As the din died down, the patient emitted a groan, long and low, which rose from the floor like an eerie mist as the orderlies took their places around the table.

The surgeon, too, stepped up and the pitiable man’s excruciation began.

Utterly silent now, all of the students leaned forward over the railings, their gazes fixed on the center of the room. All except for one.

Standing on the highest echelon was a shorter fellow who was clearly paying no heed to the benevolent barbarity playing out below. It took Alwyn a moment to recognize that the boy with the careworn face was Sliger.

When the surgeon held a bit of the excised tumour high for all to see, Sliger pushed past the students hedging him in, and hurried towards the exit.

Perhaps he’s trying to keep his hat clean, Alwyn thought, watching him go. Pity that. Any doctor worth his salt will have to operate from time to time. Maybe I ought to go and encourage him.

Leaving the theatre, he found the boy out in the courtyard, staring at the pavers.

“It gets easier,” Alwyn said, drawing up beside him, glad to see there was no puddle of sick at his feet.

Sliger squinted up into the sunlight. “Huh?”

“Watching surgeries. By your second year, it won’t turn your stomach so much anymore.”

“I’m afraid I won’t get to test that theory.” Sliger smiled humourlessly. “It seems my first year here will also be my last.”

“What? Why?”

“I had a letter from my uncle this morning, saying he’s had a change in fortune and can no longer pay my room and board, so even though my father’s already paid the lecturers’ and hospital fees, I’ll be sleeping in an alley by week’s end. Ah, pustules! I really thought I was meant to be a doctor!”

“Then you must become one!” Alwyn spurred him, knowing well the depth and urgency of that very conviction. But seeing the look on the boy’s face, he realized that saying so was only rubbing salt in his wounds.

“There’s really no point in me blubbing on about it. I’ll be going home tomorrow.” Sliger shook his head. “Don’t know why I even bothered coming to theatre today.”

Pushing his hands deep into his pockets, he walked away, miserable.

Alwyn stood, watching him go, thinking hard as he was determined to help the boy. He did not like the plan he quickly formulated, but could see no way around it.

On today of all days! But if he does go home tomorrow, there’ll be no getting him back to London.

What about money? He patted the coat pocket where he always kept a few coins, and felt it was nearly empty.
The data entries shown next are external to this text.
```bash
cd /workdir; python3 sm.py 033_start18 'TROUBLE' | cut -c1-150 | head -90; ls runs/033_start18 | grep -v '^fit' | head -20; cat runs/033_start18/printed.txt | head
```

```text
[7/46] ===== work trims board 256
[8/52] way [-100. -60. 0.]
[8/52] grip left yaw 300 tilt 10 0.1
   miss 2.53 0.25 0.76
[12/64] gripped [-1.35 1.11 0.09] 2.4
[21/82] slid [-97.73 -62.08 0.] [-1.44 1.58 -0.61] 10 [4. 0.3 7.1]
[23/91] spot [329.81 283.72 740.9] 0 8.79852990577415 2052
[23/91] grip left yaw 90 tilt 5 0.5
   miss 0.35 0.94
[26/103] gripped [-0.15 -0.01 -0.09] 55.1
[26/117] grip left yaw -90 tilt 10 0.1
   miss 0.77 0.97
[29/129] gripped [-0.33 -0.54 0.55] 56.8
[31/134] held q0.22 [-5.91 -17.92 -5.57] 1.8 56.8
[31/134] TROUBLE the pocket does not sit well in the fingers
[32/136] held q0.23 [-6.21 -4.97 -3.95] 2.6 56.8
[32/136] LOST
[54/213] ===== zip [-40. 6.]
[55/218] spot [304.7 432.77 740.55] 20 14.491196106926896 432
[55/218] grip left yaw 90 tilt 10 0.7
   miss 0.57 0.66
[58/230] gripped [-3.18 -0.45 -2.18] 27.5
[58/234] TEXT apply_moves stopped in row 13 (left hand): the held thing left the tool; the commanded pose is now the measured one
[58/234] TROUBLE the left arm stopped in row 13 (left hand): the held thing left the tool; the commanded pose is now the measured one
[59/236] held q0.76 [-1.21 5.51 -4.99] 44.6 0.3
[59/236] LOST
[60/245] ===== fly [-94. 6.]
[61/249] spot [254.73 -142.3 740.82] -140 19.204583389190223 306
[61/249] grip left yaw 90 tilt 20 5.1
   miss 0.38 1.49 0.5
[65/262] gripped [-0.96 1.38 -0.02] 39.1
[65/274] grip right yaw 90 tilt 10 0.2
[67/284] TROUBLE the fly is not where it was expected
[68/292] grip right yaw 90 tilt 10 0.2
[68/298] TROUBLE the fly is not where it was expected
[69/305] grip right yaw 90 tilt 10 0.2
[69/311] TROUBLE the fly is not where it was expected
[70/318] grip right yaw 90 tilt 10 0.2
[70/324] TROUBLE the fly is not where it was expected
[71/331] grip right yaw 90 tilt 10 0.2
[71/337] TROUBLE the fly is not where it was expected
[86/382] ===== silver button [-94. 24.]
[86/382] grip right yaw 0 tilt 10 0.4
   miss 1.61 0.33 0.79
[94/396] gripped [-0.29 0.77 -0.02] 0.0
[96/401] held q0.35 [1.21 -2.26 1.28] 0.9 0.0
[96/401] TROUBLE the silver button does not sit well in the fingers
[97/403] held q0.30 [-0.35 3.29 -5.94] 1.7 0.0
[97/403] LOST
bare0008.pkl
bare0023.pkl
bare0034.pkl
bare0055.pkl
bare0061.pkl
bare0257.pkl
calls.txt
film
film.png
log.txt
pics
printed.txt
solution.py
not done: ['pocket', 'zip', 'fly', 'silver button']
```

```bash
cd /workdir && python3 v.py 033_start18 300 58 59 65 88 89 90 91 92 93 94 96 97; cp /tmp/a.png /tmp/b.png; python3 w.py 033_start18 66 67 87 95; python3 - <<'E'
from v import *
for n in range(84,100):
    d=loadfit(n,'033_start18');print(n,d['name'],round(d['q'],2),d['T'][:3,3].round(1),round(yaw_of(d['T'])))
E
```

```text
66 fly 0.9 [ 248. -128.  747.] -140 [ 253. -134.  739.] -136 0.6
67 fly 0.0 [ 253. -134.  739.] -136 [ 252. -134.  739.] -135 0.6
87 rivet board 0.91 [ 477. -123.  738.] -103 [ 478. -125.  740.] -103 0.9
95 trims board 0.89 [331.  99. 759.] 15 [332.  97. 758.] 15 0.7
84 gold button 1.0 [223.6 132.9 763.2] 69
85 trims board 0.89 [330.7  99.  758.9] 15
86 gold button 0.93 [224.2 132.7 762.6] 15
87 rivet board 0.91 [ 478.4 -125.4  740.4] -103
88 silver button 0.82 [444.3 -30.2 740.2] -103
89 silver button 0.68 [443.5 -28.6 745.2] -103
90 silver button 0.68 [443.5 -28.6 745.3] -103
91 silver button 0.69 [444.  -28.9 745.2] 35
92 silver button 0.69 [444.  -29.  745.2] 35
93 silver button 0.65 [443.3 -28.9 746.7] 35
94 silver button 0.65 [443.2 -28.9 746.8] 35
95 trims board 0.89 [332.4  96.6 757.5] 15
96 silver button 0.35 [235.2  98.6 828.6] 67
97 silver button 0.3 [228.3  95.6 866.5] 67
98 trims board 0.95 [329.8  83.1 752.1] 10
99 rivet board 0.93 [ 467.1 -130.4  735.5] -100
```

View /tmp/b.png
He’d meant to go to the bank earlier that day, but had decided not to, content knowing he had enough to hire a horse to get to Trippingham.
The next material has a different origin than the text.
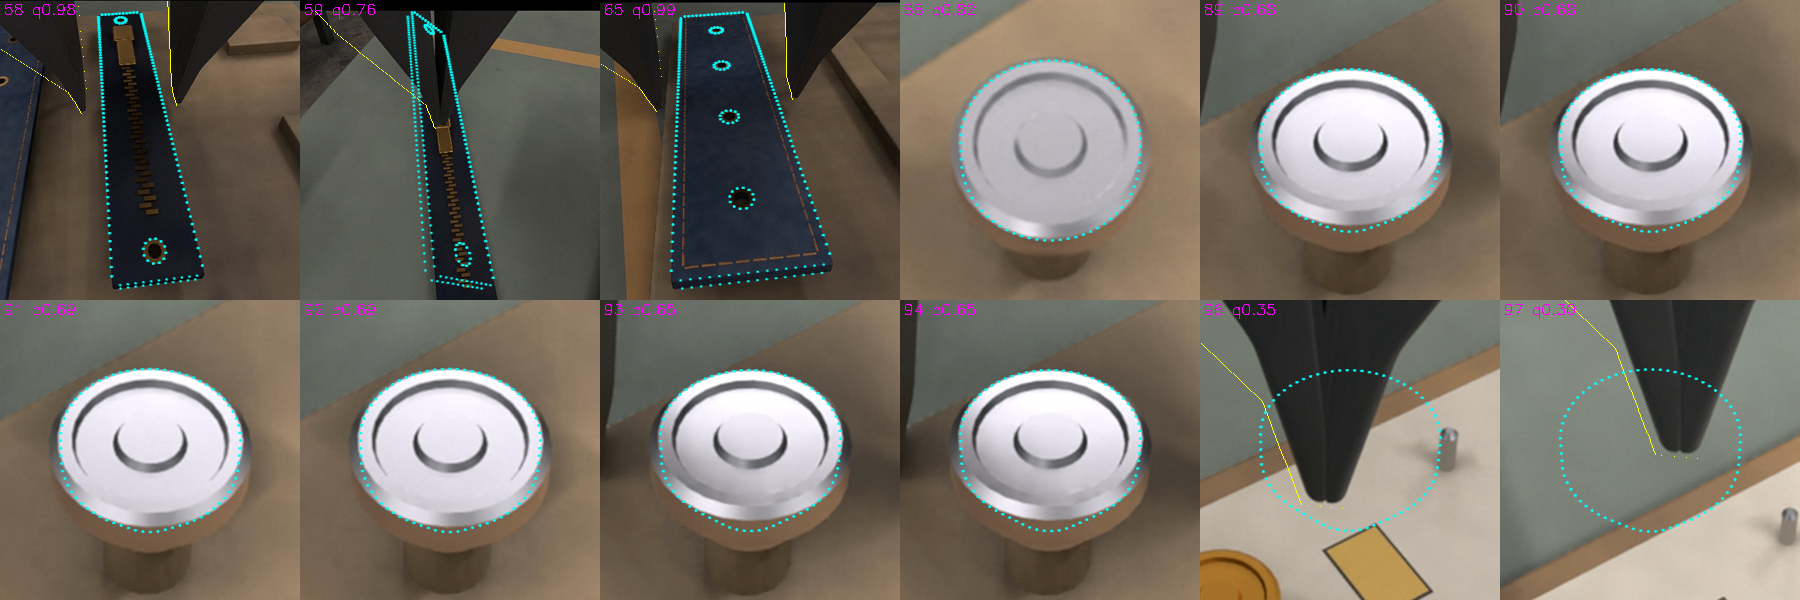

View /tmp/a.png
And it must be closed now, so there’s no getting more coinage today.

Blast!

Though he felt his chance to go and visit Miss Everson slip from his grasp, Alwyn knew what he must do.

With Sliger now out of sight, he started towards the Grey Bull.
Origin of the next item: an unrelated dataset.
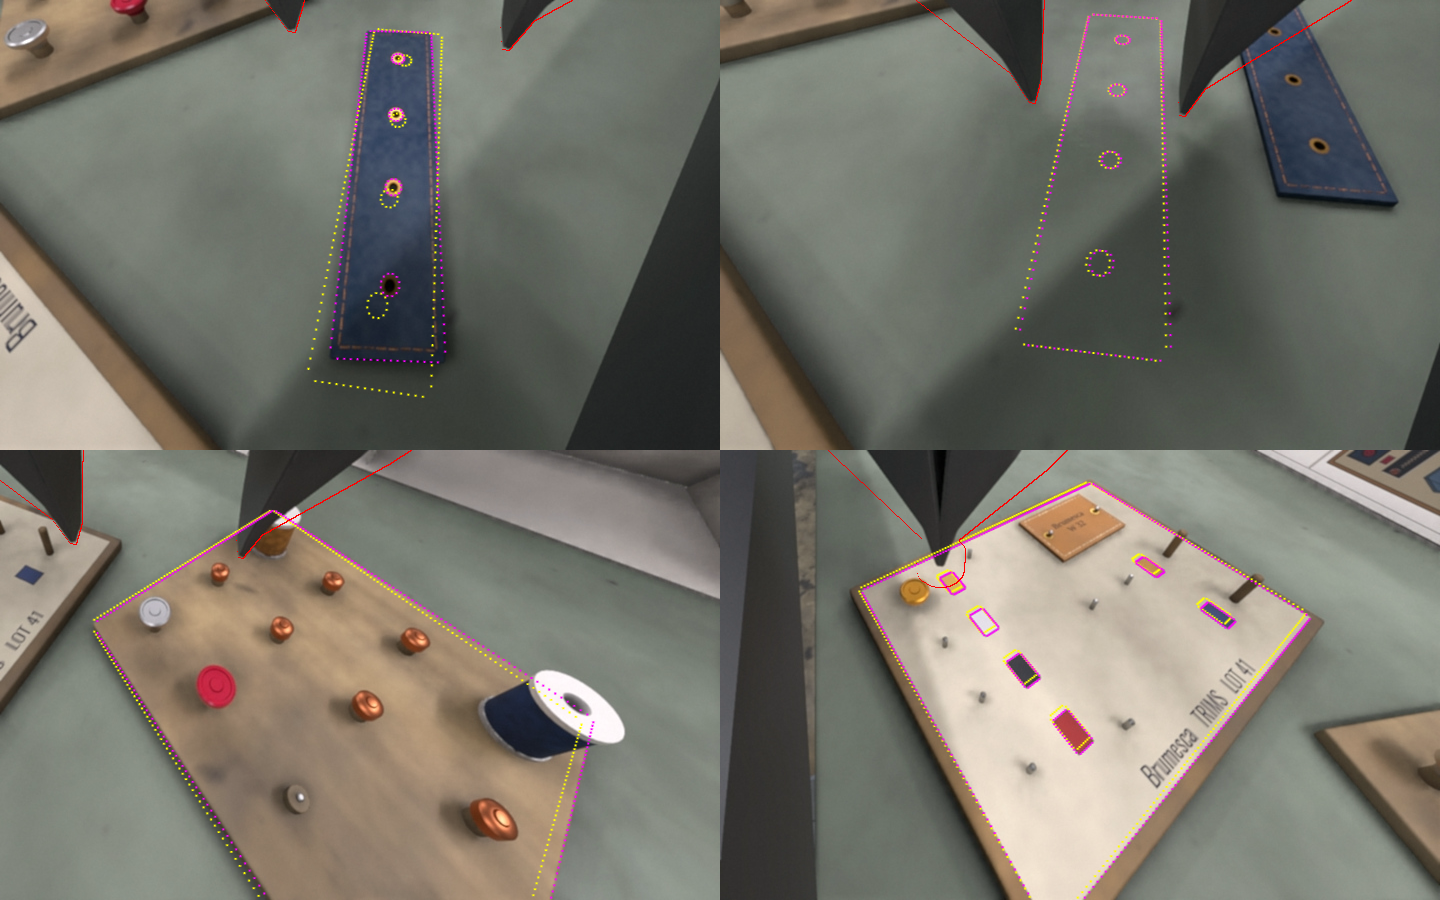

A few patrons in the taproom looked up when he hurried in, but a word with the barmaid got him a moment alone with the innkeeper in an anteroom.

“’Ow can I be of service, Mr Alwyn?”

Pulling a single sovereign from his coat’s inner pocket, Alwyn replied quietly, “Henceforth, I will be paying for the room and board of your lodger, Theodore Sliger. He is a first year medical student, so this arrangement could be a steady stream of revenue for you for years to come. However, you mustn’t say anything to him, or anyone else, about it. ”

“Then ’ow’m I s’pposed to ‘splain to ‘im why ‘e ain’t payin’ me nothin’?” the landlord asked, even as he reached for the coin.

“I’ll leave that up to you, but be sure you tell him today, as he thinks he’s off for home first thing tomorrow. And keep to mind that if you don’t abide by my terms, I’ll seek to lodge him elsewhere.”

“Why’re you doin’ this for ‘im?”

Training his eyes on the coin which felt very dear to him in that moment, Alwyn asked himself, Yes, why am I doing this for him?

Because if I don’t, he won’t become the doctor he knows he’s meant to be.

“Someone paid for my first years of school. Had they not, I wouldn’t have made it through.”

It was true — his father had been alive then and held the family’s purse-strings.

“So now that I’m at the end of my education,” he went on, “I’d like to do what I can to help another along with theirs.”

“’Right, but if he ain’t paid up on time ev’ry month,” the innkeeper said dropping the sovereign into his greasy apron’s pocket, “then out ‘e goes.”